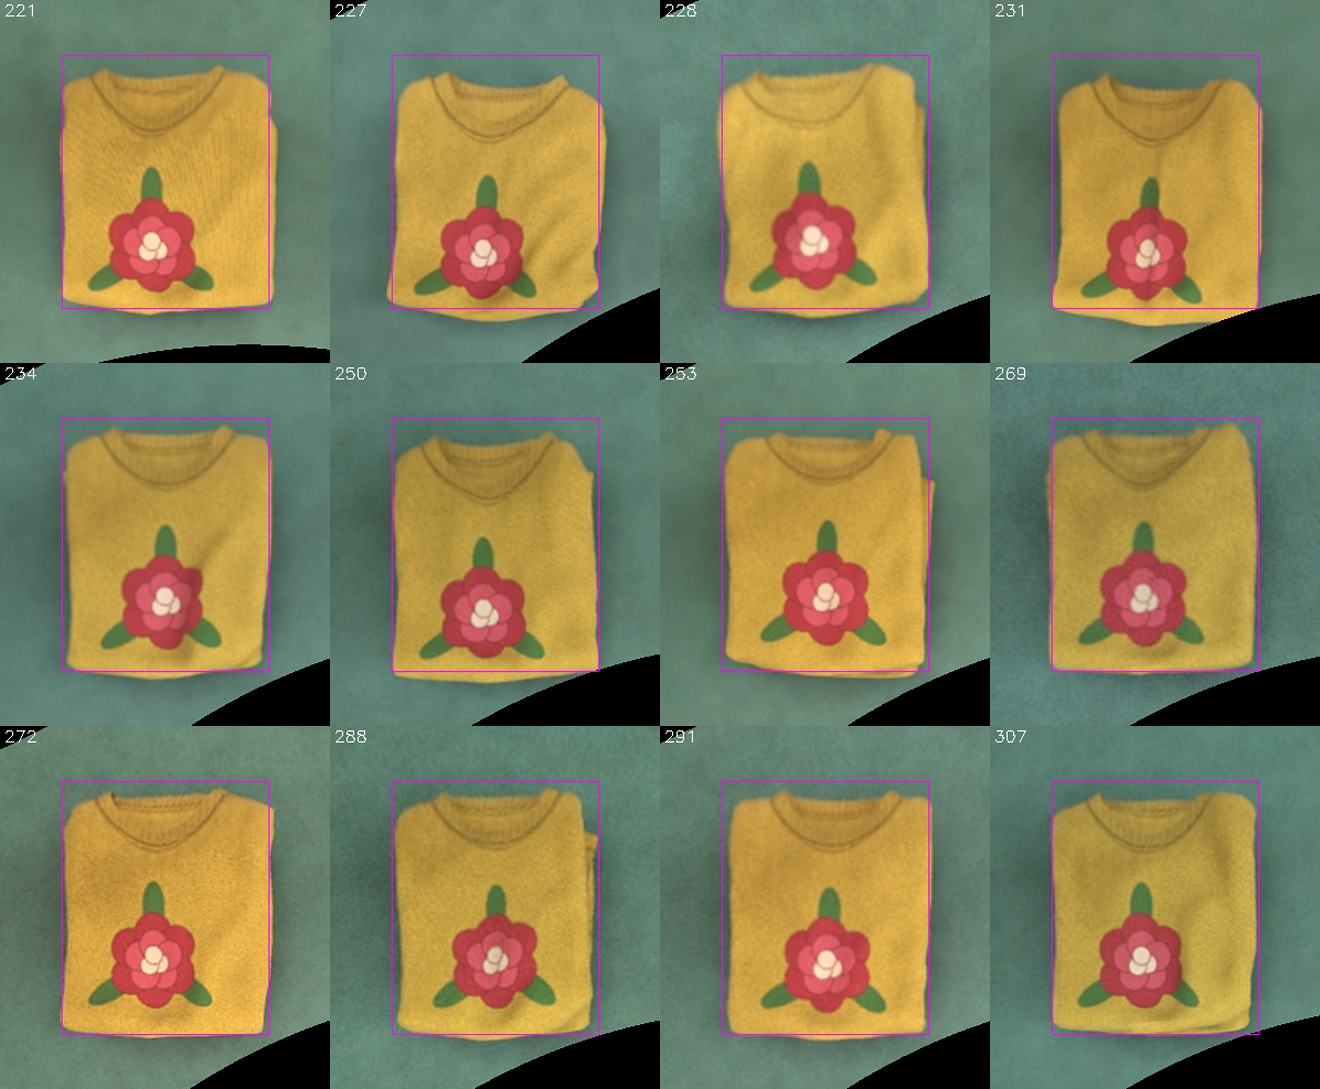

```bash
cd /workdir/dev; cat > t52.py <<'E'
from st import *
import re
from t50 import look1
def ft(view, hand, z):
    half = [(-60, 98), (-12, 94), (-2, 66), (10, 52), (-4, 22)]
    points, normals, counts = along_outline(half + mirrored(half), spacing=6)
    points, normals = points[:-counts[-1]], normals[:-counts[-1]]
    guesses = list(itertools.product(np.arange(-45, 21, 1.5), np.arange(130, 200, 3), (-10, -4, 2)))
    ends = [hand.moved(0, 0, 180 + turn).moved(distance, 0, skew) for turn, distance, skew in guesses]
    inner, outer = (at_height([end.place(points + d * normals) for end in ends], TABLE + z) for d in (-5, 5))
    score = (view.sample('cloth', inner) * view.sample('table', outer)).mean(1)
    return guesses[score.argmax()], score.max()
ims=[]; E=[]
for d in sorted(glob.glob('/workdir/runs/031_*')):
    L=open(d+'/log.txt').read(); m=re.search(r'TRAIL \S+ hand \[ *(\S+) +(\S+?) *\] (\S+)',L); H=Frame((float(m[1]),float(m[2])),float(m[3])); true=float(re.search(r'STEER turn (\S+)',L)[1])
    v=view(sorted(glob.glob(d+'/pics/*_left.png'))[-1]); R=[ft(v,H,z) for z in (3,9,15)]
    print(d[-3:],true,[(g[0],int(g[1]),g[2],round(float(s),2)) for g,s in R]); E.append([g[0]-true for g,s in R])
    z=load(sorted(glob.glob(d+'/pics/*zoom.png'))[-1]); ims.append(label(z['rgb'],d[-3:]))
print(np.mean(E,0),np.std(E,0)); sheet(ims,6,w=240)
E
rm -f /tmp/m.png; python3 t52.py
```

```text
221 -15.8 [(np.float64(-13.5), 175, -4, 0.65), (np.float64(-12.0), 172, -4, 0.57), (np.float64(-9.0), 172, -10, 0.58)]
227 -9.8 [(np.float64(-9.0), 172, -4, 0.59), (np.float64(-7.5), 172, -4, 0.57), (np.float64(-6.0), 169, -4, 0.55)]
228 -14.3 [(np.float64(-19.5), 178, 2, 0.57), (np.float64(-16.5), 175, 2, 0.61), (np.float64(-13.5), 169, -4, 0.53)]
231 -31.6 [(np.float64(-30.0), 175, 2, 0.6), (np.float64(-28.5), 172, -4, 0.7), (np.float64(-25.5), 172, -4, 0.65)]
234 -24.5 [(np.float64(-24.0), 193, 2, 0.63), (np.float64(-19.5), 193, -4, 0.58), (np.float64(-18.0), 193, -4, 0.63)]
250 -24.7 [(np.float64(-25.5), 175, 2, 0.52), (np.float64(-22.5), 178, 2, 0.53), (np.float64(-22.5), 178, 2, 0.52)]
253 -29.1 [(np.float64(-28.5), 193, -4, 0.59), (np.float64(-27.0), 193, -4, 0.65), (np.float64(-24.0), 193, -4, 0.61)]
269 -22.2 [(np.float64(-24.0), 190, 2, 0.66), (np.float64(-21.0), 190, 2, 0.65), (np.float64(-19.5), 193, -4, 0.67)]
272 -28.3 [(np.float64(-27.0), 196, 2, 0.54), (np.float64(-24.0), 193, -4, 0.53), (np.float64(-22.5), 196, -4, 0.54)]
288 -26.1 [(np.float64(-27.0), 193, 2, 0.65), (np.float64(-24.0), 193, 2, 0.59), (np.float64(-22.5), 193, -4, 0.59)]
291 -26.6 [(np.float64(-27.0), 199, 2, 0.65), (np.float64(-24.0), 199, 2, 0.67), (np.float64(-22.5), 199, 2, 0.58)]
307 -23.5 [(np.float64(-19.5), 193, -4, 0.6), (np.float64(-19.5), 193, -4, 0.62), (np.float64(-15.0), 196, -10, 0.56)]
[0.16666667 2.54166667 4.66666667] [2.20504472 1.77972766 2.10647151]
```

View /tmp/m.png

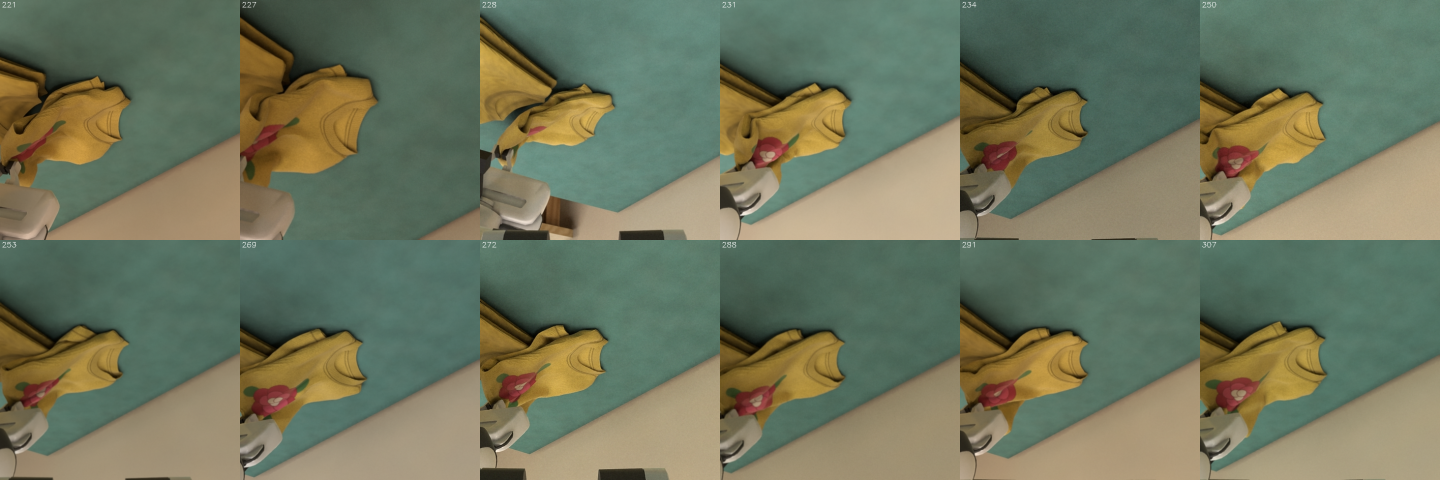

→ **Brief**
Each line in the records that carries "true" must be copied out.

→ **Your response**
    L=open(d+'/log.txt').read(); m=re.search(r'TRAIL \S+ hand \[ *(\S+) +(\S+?) *\] (\S+)',L); H=Frame((float(m[1]),float(m[2])),float(m[3])); true=float(re.search(r'STEER turn (\S+)',L)[1])
    print(d[-3:],true,[(g[0],int(g[1]),g[2],round(float(s),2)) for g,s in R]); E.append([g[0]-true for g,s in R])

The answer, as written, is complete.